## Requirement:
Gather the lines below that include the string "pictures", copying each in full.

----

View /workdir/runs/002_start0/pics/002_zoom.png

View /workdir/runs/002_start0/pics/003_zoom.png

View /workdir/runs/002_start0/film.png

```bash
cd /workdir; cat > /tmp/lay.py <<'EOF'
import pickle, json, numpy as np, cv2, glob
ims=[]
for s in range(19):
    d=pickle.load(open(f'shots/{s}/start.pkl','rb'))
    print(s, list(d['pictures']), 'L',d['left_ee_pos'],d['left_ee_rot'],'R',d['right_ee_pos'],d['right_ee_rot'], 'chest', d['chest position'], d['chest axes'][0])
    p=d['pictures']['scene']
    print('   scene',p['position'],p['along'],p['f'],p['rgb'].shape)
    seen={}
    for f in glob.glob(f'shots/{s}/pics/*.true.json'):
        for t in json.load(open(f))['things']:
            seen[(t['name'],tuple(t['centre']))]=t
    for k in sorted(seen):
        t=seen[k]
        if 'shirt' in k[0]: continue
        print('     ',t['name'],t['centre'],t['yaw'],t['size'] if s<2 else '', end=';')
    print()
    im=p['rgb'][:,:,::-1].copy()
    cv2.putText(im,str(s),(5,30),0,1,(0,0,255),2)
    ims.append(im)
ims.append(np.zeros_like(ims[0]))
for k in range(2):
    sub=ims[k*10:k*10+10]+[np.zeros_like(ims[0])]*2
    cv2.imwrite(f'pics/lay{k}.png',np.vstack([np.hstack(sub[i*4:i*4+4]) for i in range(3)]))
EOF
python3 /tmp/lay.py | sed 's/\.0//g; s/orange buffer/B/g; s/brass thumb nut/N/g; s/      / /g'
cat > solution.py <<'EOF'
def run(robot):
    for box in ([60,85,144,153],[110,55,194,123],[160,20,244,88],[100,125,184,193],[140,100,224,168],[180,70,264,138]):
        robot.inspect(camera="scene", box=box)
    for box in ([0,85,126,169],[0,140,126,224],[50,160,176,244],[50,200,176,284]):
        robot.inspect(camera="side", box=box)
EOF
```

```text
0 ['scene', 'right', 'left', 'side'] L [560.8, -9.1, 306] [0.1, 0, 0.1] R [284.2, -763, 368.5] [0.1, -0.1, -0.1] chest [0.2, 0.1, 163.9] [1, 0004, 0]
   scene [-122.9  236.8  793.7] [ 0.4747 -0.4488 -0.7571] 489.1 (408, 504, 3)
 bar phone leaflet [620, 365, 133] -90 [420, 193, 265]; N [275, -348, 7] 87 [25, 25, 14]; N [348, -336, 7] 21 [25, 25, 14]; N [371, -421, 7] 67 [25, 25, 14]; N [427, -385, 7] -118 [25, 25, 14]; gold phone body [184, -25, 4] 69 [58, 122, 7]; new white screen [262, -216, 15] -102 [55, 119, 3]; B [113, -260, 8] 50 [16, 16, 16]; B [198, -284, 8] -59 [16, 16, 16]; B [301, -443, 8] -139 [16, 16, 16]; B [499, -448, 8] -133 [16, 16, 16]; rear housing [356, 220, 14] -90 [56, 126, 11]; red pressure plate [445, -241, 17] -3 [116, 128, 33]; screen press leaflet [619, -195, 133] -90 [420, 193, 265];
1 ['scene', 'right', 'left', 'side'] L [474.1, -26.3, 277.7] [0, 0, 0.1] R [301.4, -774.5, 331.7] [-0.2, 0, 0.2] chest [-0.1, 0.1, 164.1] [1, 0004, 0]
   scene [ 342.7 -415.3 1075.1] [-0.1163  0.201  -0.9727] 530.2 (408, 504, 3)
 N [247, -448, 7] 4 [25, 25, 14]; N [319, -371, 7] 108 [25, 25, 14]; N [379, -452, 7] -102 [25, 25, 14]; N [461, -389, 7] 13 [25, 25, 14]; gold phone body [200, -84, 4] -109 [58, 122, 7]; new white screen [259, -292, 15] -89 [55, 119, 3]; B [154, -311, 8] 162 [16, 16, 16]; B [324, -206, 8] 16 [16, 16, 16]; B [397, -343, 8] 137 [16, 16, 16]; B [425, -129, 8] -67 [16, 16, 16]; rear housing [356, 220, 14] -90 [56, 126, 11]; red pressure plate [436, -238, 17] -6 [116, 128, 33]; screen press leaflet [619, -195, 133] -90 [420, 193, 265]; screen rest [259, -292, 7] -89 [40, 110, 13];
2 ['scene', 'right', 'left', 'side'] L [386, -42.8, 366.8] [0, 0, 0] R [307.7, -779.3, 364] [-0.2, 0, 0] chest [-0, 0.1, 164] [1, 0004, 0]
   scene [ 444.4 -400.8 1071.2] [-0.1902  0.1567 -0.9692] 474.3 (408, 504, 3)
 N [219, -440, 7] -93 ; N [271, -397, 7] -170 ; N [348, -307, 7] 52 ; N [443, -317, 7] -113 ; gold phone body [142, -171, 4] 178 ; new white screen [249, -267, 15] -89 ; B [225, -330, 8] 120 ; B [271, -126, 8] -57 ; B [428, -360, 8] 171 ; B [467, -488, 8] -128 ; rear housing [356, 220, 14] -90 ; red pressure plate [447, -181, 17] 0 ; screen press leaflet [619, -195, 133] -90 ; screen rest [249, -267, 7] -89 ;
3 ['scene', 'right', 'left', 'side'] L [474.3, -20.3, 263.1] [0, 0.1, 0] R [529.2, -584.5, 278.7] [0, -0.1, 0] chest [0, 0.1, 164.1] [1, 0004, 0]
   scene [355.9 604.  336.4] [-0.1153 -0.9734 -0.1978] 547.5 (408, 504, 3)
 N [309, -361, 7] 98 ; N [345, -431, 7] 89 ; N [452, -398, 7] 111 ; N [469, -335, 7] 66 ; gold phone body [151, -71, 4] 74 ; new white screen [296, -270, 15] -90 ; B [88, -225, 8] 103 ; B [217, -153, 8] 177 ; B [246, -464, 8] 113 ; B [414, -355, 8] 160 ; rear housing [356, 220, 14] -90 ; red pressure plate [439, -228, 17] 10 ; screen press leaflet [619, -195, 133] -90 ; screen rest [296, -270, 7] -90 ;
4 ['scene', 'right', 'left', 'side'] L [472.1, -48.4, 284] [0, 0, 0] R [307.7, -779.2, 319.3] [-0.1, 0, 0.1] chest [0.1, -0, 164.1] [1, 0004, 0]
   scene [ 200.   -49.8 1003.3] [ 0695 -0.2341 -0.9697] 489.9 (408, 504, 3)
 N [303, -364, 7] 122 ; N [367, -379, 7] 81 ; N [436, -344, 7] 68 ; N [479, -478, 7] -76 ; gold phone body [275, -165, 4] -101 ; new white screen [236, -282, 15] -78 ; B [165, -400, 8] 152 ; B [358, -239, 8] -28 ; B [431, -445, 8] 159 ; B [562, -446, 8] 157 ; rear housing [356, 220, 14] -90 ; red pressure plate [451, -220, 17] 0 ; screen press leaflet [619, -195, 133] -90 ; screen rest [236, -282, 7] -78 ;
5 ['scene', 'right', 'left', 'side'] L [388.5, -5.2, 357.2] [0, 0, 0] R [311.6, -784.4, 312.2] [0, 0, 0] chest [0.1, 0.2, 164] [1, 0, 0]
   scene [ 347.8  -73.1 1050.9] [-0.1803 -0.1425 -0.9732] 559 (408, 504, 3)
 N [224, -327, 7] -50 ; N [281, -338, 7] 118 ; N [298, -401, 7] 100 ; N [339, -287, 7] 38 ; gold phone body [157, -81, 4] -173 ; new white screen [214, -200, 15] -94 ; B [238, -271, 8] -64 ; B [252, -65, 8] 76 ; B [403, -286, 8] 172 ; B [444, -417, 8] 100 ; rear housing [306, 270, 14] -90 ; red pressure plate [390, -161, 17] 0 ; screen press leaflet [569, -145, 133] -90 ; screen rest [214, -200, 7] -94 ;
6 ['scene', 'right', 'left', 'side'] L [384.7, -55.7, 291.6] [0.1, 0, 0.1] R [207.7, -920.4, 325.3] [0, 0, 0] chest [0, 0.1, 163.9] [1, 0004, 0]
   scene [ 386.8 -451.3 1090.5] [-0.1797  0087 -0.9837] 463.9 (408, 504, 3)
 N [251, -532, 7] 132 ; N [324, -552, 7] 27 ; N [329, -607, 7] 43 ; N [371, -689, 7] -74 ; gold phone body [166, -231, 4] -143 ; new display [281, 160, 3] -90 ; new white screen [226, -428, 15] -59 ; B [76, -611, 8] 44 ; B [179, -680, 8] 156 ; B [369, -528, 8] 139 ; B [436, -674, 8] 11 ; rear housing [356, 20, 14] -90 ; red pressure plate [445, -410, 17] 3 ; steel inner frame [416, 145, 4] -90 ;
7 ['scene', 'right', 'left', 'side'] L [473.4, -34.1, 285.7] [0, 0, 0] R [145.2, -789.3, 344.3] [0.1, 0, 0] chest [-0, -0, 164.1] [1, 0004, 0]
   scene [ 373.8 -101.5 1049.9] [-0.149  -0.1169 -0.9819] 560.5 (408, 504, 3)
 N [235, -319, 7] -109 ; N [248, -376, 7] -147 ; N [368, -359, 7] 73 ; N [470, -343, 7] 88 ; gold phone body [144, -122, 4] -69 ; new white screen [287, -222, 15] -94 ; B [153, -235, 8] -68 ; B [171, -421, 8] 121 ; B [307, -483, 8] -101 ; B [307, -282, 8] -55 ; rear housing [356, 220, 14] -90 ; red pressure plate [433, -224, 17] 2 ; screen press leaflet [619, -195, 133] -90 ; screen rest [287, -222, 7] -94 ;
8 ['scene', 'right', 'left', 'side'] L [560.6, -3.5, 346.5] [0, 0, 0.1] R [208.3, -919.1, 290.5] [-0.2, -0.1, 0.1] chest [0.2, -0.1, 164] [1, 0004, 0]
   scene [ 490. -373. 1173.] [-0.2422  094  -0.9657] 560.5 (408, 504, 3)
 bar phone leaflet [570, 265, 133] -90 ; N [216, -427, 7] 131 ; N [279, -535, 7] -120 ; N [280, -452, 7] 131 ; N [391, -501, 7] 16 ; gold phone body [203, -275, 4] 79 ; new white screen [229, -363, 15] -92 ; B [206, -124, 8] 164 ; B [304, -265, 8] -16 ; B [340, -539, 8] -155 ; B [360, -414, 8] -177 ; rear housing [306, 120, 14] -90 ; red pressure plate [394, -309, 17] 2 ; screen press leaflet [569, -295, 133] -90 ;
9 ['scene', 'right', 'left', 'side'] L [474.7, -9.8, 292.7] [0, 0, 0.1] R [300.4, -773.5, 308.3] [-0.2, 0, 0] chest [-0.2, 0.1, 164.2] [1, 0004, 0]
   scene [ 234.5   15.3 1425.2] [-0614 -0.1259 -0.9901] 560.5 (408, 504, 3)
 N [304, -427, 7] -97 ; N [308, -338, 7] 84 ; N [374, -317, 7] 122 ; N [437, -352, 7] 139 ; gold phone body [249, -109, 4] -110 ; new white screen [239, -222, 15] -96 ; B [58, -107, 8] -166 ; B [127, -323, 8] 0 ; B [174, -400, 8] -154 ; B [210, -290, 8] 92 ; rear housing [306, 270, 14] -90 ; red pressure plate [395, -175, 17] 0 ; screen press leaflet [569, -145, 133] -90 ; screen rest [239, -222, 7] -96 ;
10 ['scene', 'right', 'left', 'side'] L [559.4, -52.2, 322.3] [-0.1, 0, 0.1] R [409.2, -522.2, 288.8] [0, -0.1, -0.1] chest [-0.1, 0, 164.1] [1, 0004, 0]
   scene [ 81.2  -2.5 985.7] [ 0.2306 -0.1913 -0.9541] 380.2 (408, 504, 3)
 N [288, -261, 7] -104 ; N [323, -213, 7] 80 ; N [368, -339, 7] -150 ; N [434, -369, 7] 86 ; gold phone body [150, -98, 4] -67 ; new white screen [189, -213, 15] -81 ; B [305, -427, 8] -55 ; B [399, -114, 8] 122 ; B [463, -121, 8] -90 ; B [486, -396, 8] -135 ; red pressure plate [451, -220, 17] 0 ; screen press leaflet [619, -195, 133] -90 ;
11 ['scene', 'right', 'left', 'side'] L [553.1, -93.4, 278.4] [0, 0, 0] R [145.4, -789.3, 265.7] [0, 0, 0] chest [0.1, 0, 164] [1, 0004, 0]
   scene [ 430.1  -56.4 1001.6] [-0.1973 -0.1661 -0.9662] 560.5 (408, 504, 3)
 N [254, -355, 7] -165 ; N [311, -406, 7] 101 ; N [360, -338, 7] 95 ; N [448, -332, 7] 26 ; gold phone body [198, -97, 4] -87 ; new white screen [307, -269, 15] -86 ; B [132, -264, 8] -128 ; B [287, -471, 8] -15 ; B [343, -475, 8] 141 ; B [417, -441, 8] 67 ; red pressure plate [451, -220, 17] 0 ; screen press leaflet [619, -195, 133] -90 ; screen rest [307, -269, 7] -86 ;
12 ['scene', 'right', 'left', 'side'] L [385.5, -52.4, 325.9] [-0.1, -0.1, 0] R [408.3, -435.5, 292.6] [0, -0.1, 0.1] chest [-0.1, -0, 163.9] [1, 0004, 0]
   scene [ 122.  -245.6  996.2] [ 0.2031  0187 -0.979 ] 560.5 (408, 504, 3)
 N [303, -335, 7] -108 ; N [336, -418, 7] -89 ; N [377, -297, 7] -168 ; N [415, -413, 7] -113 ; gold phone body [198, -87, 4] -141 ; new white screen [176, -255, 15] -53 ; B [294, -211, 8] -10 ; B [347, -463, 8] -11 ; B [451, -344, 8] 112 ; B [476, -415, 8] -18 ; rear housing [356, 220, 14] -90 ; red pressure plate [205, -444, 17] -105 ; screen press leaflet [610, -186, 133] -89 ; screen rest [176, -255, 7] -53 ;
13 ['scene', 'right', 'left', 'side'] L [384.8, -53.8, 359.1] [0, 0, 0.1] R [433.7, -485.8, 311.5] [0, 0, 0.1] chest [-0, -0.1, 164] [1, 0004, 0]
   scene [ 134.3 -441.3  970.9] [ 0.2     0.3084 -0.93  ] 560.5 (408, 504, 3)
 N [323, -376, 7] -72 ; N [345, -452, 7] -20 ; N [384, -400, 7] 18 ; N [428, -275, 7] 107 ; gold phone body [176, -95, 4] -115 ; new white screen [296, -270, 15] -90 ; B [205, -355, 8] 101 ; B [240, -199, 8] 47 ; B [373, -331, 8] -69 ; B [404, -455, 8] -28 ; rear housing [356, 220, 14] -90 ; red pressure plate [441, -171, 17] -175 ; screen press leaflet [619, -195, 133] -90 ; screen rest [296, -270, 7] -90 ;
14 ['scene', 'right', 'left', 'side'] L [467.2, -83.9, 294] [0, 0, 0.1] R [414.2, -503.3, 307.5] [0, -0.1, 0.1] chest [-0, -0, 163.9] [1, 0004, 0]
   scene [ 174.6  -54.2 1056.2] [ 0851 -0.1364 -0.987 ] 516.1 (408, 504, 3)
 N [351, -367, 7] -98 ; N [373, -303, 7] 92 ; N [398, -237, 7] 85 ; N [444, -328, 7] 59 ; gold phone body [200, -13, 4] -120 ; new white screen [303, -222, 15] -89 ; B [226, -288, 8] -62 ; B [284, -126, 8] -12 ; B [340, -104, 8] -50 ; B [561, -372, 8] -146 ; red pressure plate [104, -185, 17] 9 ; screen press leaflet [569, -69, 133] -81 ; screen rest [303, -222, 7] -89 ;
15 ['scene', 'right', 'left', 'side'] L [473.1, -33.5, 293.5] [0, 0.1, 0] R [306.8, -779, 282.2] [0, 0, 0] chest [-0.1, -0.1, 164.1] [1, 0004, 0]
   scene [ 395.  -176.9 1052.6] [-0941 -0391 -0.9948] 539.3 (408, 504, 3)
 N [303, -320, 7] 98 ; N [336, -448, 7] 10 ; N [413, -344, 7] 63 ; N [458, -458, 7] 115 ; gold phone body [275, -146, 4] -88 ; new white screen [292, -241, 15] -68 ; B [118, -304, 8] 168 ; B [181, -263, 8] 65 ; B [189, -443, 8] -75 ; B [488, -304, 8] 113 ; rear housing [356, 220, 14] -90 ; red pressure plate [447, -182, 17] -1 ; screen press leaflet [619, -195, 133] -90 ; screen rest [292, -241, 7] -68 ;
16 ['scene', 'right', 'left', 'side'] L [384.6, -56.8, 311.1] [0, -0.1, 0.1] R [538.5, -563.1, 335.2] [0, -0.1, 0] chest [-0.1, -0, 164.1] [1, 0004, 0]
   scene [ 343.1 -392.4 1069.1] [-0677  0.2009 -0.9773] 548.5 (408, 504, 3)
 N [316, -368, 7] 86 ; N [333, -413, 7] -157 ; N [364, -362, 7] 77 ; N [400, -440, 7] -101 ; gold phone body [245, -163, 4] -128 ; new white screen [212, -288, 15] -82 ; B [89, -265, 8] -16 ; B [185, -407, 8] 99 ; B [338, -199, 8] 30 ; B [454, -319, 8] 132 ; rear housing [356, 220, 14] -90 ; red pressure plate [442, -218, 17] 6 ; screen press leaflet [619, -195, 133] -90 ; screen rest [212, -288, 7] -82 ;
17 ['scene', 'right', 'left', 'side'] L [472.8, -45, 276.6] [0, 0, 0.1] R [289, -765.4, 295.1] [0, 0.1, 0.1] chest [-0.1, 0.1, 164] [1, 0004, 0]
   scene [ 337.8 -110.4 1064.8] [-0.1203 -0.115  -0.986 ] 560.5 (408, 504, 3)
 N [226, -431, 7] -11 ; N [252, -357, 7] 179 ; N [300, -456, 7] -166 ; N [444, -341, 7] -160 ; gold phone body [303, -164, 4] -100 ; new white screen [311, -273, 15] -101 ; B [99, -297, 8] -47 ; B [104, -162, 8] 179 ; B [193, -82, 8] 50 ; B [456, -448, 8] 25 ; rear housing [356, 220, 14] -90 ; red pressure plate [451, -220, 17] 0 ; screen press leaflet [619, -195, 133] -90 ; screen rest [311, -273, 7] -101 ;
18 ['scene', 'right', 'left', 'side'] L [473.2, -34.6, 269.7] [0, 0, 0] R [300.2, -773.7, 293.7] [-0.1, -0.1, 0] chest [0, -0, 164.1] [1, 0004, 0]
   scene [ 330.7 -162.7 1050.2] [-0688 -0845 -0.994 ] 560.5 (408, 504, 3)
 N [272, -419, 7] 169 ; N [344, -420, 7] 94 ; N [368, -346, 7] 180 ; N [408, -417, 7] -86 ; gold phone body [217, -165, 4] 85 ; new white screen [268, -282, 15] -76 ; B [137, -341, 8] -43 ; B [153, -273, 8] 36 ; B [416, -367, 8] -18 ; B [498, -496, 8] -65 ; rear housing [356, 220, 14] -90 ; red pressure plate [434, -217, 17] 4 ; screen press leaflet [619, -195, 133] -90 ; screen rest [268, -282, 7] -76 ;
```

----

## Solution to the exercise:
    print(s, list(d['pictures']), 'L',d['left_ee_pos'],d['left_ee_rot'],'R',d['right_ee_pos'],d['right_ee_rot'], 'chest', d['chest position'], d['chest axes'][0])
    p=d['pictures']['scene']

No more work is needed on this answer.